Medicare Physician Payment Cuts — 60 Day Delay
Congress has been debating health care reform for several months now. Part of the discussion includes a long-term solution to the flawed Medicare physician payment formula.
Medicare physician payment rates are determined by the sustainable growth rate (SGR) formula which is based on several factors including:
- Estimated change in fees for physician's services,
- Estimated change in beneficiaries enrolled in Medicare's fee-for-service program,
- Estimated growth in real gross domestic product (GDP) per capita,
- Estimated change in expenditures due to law and regulation.
If utilization of physician services increases above this arbitrary target growth rate, the reimbursement per service performed actually drops. Over the last few years, physicians have faced cuts because of the formula.
To date, Congress has always stepped in to prevent the cuts, but this strategy only shifted the cost to out years leaving physicians facing a 21.2 percent cut in 2010.
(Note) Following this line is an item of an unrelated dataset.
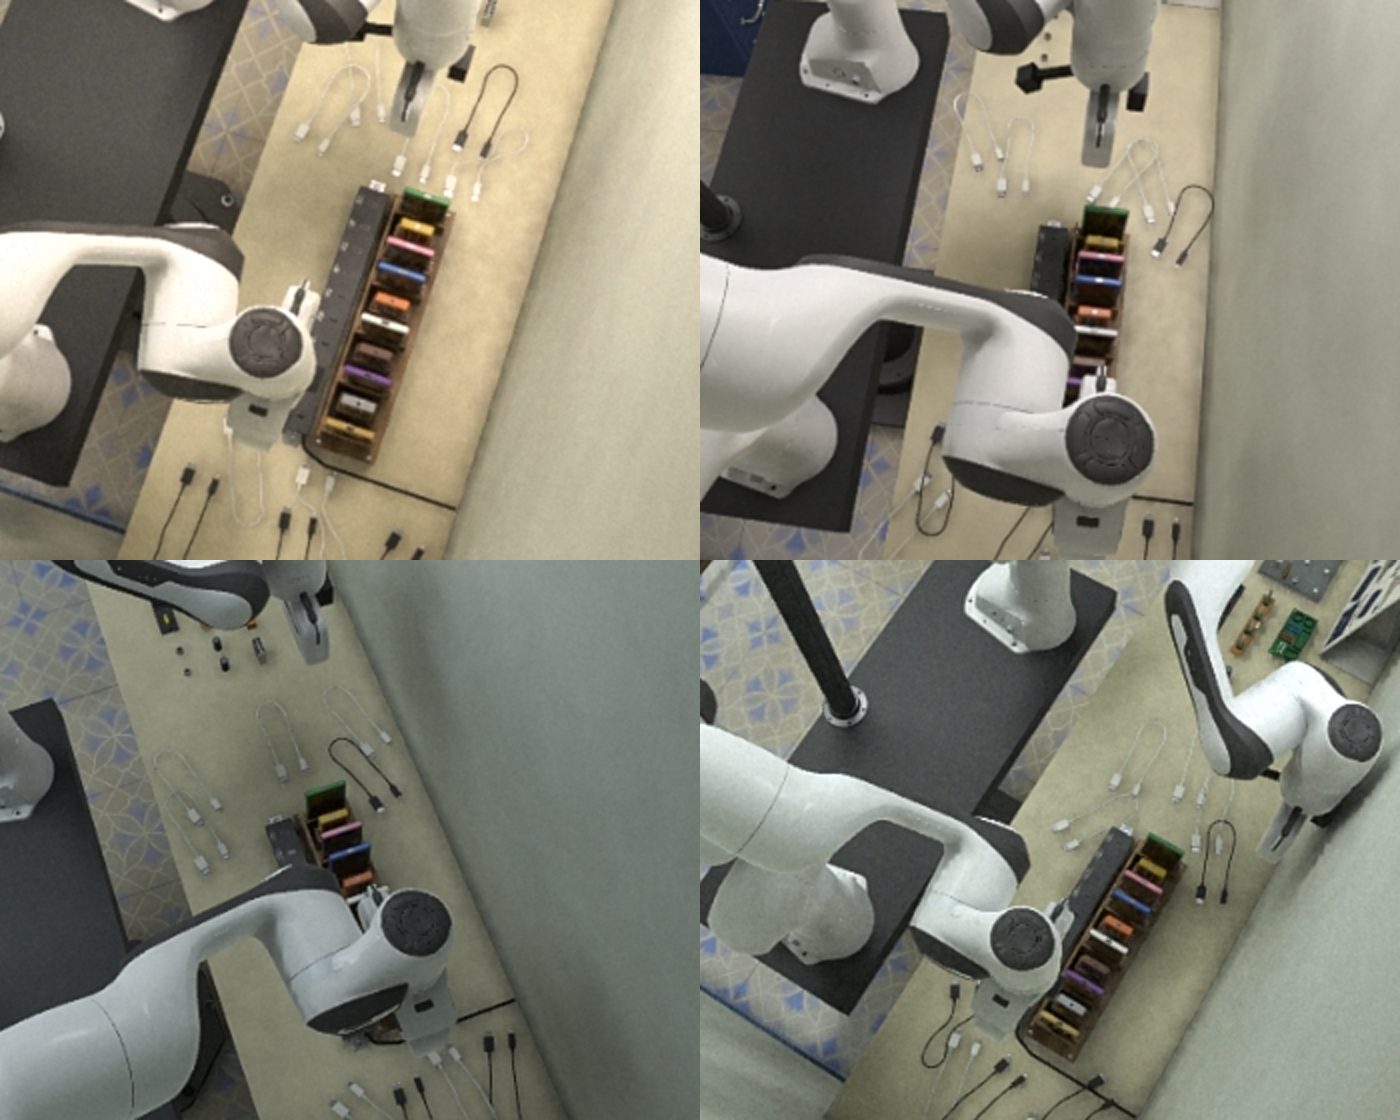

The Society has been advocating for the replacement of the SGR formula with a stable mechanism for updating Medicare fees to continue to assure Medicare beneficiary access to high quality care.
While various payment options were proposed in the past year in both the House and the Senate during the health care reform debate, Members of Congress so far have not agreed on a permanent solution.
Before recessing, Congress responded to the threatening January 2010 cuts by including a 60-day patch in the FY 2010 defense appropriations legislation. The patch will delay implementation of the scheduled 21.2 percent cut in Medicare physician payments by extending the 2009 conversion factor for 60 days. This will give lawmakers time to move forward with a longer-term solution to the physician payment formula.
The week of December 21, the proposed one-year, 0.5 percent patch to the SGR was eliminated from the Senate health care reform legislation with a statement from Senate Majority Leader Harry Reid (D-NV) that he intends to pass legislation to permanently repeal the SGR formula after the holidays.